Um palavrão bem colocado, dito na ocasião que o pede e dirigido a quem o merece, faz grande bem. É tranquilizador, na medida em que, ao dizê-lo, nos sentimos compensados com o que ou quem nos ofendeu.
Se exprimo meu estado de ânimo por meio de um palavrão, a intenção é atingir a dignidade ou a honra de alguém, ou defender a minha dignidade ou honra? Seja: digo-o para rebaixar a outrem, ou para me elevar?
Como o palavrão é um vocábulo grosseiro, pode parecer que seu uso é destinado necessariamente à injúria de alguém. Em muitas situações, porém, dizemos palavrão a nós mesmos, ou mesmo contra ninguém.
Se cometemos um desacerto, nos ofendemos: “Burro”. Se tropeçamos em qualquer objeto, o afrontamos com palavras, como se tirássemos a culpa de nós e a transferíssemos à pedra na qual topamos o dedão.
Palavras recriminatórias são quase palavrões: patife, por exemplo. Foi relevante no insulto; já quase não se a usa. Canalha, seu sinônimo, subsiste. Mas como a canalhice já não é tão recusada, a aplicação é rara.

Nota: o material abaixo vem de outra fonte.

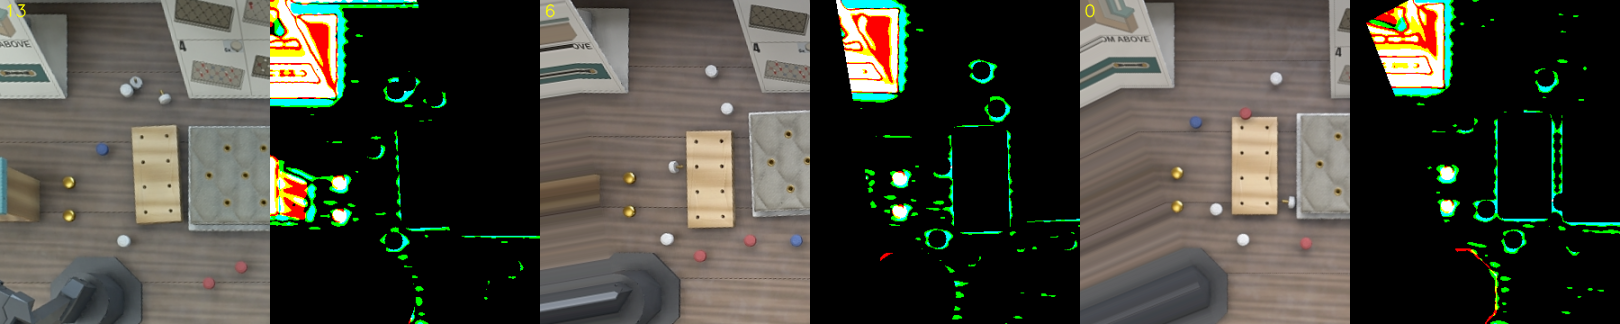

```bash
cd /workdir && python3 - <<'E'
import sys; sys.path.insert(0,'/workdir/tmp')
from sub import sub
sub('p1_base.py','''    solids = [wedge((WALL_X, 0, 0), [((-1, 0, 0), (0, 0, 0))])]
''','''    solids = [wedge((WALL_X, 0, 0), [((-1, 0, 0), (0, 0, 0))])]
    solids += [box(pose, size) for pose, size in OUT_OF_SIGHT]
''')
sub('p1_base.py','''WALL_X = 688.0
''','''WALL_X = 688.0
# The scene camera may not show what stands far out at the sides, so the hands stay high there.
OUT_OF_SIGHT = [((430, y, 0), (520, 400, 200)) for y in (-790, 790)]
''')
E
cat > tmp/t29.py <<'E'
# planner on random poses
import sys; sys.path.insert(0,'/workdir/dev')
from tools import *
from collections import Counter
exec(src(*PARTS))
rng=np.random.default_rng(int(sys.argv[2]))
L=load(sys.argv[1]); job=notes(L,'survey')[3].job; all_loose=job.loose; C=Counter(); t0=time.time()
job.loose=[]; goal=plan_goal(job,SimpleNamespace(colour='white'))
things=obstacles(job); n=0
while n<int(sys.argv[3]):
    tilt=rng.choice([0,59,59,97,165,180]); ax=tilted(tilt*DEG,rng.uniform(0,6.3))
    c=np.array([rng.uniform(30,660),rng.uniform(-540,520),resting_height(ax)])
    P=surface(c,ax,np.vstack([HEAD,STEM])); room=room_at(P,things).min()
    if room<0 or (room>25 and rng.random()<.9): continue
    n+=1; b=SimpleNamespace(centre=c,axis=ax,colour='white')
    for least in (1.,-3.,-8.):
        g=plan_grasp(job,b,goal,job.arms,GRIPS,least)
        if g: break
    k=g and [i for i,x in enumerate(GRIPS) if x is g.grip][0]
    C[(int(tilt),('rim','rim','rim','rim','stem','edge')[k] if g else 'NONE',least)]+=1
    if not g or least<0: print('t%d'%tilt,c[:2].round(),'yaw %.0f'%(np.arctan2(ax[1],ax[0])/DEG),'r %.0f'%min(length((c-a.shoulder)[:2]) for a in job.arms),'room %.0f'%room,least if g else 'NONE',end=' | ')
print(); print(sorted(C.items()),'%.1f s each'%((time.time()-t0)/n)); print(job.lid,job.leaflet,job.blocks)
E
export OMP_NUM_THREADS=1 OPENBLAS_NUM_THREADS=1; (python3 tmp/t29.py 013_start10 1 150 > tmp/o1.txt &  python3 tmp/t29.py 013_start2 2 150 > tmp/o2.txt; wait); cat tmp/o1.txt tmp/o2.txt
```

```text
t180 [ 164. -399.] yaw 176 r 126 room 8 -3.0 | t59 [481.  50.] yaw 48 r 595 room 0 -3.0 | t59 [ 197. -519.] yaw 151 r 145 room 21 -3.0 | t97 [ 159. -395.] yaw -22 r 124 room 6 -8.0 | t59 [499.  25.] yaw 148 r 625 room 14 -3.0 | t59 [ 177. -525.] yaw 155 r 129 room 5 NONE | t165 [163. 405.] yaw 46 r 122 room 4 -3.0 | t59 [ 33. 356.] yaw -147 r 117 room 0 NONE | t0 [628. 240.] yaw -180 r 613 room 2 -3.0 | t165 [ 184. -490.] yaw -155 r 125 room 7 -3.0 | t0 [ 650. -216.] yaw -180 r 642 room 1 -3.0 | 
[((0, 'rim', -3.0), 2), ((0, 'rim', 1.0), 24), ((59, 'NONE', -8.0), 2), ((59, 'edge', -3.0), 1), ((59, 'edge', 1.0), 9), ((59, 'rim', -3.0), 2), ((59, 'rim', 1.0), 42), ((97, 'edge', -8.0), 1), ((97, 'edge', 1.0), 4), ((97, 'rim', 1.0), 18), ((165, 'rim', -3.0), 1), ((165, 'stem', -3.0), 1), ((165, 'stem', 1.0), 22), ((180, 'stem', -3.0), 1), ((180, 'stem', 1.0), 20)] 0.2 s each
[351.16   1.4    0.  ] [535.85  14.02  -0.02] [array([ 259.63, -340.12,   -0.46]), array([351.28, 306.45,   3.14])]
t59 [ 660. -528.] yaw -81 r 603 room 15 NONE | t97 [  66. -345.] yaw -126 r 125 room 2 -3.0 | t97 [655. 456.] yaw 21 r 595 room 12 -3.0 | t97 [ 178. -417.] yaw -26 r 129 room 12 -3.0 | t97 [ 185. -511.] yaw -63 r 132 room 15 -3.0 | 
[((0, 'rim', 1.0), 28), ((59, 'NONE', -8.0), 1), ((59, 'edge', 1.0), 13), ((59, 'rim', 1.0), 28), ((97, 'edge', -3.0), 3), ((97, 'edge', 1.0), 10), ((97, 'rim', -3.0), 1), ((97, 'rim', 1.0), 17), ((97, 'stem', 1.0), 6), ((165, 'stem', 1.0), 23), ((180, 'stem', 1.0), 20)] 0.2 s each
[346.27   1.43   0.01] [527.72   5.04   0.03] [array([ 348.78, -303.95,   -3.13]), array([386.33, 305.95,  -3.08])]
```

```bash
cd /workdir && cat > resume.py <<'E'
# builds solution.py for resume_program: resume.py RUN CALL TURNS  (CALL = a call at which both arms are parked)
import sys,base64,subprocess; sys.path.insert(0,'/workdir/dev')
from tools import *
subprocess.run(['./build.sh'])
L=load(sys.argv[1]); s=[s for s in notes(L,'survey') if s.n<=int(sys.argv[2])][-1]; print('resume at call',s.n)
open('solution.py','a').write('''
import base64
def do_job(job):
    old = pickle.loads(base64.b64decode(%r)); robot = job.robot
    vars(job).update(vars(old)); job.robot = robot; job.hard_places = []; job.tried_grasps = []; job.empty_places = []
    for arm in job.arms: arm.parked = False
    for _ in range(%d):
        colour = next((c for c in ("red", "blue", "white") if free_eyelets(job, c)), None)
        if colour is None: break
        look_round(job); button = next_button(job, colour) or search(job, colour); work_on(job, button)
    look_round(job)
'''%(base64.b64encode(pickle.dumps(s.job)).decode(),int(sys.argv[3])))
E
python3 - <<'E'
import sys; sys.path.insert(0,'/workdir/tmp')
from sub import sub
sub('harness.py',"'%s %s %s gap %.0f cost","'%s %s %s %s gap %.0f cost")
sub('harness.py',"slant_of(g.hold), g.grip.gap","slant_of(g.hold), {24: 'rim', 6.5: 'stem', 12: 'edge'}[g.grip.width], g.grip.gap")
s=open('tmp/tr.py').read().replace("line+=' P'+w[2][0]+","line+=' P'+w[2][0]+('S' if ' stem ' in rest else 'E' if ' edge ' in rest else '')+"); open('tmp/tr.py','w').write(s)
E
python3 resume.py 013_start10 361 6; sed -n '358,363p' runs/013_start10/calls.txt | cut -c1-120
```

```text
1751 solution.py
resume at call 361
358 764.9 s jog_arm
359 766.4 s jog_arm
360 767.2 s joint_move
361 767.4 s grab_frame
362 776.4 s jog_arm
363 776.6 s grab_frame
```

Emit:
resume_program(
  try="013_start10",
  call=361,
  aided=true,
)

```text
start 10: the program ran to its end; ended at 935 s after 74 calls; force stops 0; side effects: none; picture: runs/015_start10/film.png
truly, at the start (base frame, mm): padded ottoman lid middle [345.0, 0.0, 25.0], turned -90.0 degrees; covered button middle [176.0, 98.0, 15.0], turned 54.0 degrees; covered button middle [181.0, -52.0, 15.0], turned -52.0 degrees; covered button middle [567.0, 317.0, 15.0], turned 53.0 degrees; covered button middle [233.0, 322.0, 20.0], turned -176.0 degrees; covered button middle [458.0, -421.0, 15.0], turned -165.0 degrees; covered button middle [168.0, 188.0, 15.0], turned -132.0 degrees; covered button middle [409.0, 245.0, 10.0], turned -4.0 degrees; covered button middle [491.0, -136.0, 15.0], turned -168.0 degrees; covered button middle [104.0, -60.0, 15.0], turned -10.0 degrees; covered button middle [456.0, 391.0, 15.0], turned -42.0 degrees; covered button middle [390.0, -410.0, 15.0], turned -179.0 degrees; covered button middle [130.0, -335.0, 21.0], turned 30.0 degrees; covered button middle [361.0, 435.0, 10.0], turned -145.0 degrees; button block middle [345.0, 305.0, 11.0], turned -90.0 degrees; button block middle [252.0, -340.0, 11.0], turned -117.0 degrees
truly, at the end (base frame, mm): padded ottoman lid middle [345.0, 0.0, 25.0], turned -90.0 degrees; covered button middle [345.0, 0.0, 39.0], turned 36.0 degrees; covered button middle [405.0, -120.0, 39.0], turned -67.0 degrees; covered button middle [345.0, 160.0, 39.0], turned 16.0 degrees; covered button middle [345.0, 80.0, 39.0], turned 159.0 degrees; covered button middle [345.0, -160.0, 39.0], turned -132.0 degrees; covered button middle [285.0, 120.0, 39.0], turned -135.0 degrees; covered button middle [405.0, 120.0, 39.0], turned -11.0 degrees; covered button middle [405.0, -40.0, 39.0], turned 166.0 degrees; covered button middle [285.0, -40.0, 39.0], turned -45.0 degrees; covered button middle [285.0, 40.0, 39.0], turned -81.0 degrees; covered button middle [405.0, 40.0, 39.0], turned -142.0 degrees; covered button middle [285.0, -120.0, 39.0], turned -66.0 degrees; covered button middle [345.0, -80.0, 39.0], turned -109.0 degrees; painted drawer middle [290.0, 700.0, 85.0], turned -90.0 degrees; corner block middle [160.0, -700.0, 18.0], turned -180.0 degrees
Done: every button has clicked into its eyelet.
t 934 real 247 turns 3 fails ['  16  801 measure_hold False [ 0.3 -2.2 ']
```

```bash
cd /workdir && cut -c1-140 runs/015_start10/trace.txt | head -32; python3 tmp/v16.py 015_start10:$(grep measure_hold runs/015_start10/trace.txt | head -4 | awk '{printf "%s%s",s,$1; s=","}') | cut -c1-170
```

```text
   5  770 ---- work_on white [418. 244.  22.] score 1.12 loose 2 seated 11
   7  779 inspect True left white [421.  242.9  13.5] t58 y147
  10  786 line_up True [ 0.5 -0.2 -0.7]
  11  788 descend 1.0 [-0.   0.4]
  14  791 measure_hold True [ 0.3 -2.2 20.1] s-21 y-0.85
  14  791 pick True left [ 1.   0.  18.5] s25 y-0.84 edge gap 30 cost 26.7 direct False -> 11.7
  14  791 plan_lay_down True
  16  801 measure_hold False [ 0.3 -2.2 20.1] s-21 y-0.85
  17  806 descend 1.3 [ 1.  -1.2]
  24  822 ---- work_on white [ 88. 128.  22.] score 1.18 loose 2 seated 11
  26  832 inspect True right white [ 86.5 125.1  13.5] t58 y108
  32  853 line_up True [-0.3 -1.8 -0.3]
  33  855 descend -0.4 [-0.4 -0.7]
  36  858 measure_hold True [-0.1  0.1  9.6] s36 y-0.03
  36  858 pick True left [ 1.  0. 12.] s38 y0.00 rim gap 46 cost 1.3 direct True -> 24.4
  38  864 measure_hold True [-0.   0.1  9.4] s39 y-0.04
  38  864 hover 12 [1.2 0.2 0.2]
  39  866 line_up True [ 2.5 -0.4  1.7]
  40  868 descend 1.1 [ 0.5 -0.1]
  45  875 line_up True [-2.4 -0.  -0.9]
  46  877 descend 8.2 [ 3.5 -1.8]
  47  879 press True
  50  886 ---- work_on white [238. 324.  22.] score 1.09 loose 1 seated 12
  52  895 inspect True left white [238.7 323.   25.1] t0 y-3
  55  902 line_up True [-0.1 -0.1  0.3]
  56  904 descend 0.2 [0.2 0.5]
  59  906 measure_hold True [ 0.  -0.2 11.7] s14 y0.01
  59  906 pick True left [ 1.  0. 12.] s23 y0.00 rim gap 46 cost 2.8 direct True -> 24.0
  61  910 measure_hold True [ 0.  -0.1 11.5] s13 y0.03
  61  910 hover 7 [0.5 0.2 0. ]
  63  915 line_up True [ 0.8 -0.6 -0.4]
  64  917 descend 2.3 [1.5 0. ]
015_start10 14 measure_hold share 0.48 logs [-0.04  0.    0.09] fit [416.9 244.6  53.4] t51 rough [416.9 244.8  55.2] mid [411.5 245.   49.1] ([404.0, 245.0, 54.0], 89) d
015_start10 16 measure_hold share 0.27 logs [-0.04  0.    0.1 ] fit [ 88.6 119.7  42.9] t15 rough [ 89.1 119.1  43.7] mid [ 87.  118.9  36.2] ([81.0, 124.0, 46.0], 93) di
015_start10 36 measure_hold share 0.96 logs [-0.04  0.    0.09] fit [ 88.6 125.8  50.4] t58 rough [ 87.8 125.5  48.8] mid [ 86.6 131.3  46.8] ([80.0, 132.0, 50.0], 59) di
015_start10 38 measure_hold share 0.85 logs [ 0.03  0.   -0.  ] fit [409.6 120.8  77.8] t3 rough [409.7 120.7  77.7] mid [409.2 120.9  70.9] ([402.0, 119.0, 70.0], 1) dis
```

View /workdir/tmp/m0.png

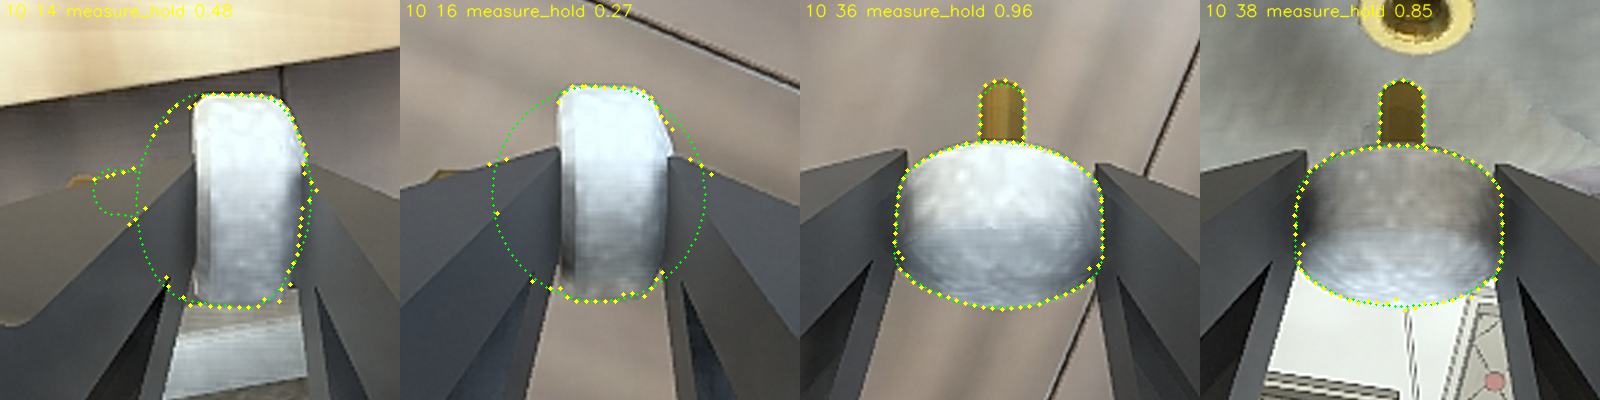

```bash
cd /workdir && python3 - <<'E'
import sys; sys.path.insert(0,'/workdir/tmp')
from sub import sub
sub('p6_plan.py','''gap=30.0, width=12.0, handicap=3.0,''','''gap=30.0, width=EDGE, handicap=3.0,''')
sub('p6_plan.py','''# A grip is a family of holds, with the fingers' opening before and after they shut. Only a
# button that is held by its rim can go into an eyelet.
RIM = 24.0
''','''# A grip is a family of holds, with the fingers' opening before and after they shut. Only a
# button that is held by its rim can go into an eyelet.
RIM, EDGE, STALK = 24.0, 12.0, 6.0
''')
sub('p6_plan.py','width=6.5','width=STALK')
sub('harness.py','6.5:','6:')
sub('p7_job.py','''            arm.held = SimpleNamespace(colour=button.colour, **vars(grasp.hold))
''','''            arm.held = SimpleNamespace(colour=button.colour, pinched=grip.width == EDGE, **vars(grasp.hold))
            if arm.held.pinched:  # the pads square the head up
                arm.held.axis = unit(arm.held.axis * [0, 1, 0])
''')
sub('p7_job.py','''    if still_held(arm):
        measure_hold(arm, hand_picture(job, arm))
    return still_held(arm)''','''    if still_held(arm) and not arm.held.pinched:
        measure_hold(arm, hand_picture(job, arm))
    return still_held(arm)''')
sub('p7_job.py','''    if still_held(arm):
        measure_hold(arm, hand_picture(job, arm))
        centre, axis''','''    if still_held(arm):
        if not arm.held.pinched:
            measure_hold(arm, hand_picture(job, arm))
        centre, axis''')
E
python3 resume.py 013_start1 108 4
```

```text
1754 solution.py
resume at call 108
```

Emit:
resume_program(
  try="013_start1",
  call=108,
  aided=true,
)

Outros palavrões foram interditados: filha da puta. Não pôde subsistir. Ofender alguém insultando-lhe a mãe é de mau-tom. Além de a progenitora referida não ter nada com a questão, a expressão é machista.
Palavrões associados à orientação sexual eram usuais como ofensa: viado. Permanece num ou noutro ambiente menos esclarecido, mas já não é mais apropriado tomar-se palavra homofóbica para ultrajar.
Uma coisa interessante foram insultos novos, nascidos do clima político e prenhes de carga ideológica: comunista, fascista. Dispensam rigor conceitual e se os utilizam para demarcar ou desmerecer posições políticas.
A primeira vez que ouvi palavrão sendo usado como tal foi numa reunião de família. Não que me agradassem, mas, eu era criança, então, à revelia da minha vontade, testemunhei algumas vezes tais acontecimentos.
Tudo muito normal, as gentilezas se desdobrando, quando um casal se desentendeu. Os ânimos se exaltaram, o marido falou mais alto. Dados alguns gritos, o silêncio foi geral. Então, a mulher, voz calma: “Seu corno”.
O silêncio que estava grave transformou-se num coro de oh!. Clima de absurdidade: muitas exclamações, mãos às bocas, caras de horror. Passado um instante de eternidade, uma arrastada repetição: “Seu corno”.
Eu não sabia do que se tratava, mas claramente a coisa ofendeu. Entre as crianças, o desentendimento era geral, mas ninguém ousava perguntar. Os adultos permaneciam perplexos, todavia já se davam a cochichar.
Uma prima adulta, porém, jovem, nos percebeu às crianças e convidou: “Vamos passear?” Fomo-nos todos, e sem nenhuma recomendação, dessas que aconteciam quando crianças se afastavam das mães.
Uma criança mais ousada perguntou: “O que é corno?” A prima adulta tentou explicar: “É que ela saiu com outro”. Então, supus: “Isso é grave?” Claro, pelo clima havia de ser. Mas, que seria sair com outro?
Ao retornamos, a pouca gente que restava se despedia com aparência compungida. Na verdade, só ficara quem esperava sua criança regressar. Logo que retornamos, a silenciosa debandada se fez geral.
A curiosidade me atiçava, mas nada de perguntar. O entendimento só me veio mais tarde, quando um vizinho viu alguém sair da casa de outro alguém e aquilo se elevou a assunto de interesse comum.
Conversa vai, conversa vem, entendi o caso anterior: corno seria um palavrão. Seria é a conjugação apropriada, porque, tendo em vista quem e como foi usada a palavra, corno não era palavrão, era fato.
Quer dizer: se a mulher chama o próprio marido de corno, não o ultraja com palavrão, tão só, mas, narra-lhe um fato, um fato que, posto em público, a vida social daquele tempo não sabia como administrar.
Não acredito que se dê tanta importância a um acontecimento desses nos dias que correm, em que ninguém jura eternidade, e se jurar fidelidade sabe das probabilidades de o juramento não se cumprir.
Mas, retorno à minha dúvida inicial: palavrão é útil para rebaixar a outrem, ou para me elevar? Creio que depende. Minha tia ouvia desaforos quando liquidou a situação: rebaixou o marido e elevou-se.
Palavrão tem efeito relativo, a depender da ocasião. Em muitos casos produz catarse: uma passageira imensa satisfação; em outros, palavrão não satisfaz a raiva; noutros, achamos que dissemos demais.
No escrever percebi essa transformação: o politicamente correto excluiu certos dizeres de natureza pessoal, mas autorizou o palavrão público. Injuria-se menos a vida privada; opção política pode ser insultada.